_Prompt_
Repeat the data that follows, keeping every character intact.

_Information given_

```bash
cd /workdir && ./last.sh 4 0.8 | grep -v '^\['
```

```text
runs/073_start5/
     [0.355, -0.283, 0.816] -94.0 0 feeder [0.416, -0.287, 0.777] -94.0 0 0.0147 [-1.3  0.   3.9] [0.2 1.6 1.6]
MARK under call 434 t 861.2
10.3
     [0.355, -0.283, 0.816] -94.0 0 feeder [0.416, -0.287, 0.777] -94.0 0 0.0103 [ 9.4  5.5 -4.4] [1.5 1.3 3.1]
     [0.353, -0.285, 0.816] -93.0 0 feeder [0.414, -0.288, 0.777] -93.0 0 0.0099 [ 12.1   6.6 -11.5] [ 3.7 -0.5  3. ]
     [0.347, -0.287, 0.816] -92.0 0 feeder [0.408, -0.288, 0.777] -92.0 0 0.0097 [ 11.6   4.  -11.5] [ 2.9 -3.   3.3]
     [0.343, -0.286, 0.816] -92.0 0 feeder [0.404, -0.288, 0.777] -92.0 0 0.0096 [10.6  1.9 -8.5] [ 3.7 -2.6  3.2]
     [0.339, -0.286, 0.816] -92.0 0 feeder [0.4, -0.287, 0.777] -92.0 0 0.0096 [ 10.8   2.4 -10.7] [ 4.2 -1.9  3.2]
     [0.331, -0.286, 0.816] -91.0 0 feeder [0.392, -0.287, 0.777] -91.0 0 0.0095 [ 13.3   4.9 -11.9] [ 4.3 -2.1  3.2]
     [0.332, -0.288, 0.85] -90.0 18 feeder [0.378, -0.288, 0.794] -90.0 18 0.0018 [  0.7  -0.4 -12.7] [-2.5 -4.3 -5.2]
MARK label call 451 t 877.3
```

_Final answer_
```bash
cd /workdir && ./last.sh 4 0.8 | grep -v '^\['
```

```text
runs/073_start5/
     [0.355, -0.283, 0.816] -94.0 0 feeder [0.416, -0.287, 0.777] -94.0 0 0.0147 [-1.3  0.   3.9] [0.2 1.6 1.6]
MARK under call 434 t 861.2
10.3
     [0.355, -0.283, 0.816] -94.0 0 feeder [0.416, -0.287, 0.777] -94.0 0 0.0103 [ 9.4  5.5 -4.4] [1.5 1.3 3.1]
     [0.353, -0.285, 0.816] -93.0 0 feeder [0.414, -0.288, 0.777] -93.0 0 0.0099 [ 12.1   6.6 -11.5] [ 3.7 -0.5  3. ]
     [0.347, -0.287, 0.816] -92.0 0 feeder [0.408, -0.288, 0.777] -92.0 0 0.0097 [ 11.6   4.  -11.5] [ 2.9 -3.   3.3]
     [0.343, -0.286, 0.816] -92.0 0 feeder [0.404, -0.288, 0.777] -92.0 0 0.0096 [10.6  1.9 -8.5] [ 3.7 -2.6  3.2]
     [0.339, -0.286, 0.816] -92.0 0 feeder [0.4, -0.287, 0.777] -92.0 0 0.0096 [ 10.8   2.4 -10.7] [ 4.2 -1.9  3.2]
     [0.331, -0.286, 0.816] -91.0 0 feeder [0.392, -0.287, 0.777] -91.0 0 0.0095 [ 13.3   4.9 -11.9] [ 4.3 -2.1  3.2]
     [0.332, -0.288, 0.85] -90.0 18 feeder [0.378, -0.288, 0.794] -90.0 18 0.0018 [  0.7  -0.4 -12.7] [-2.5 -4.3 -5.2]
MARK label call 451 t 877.3
```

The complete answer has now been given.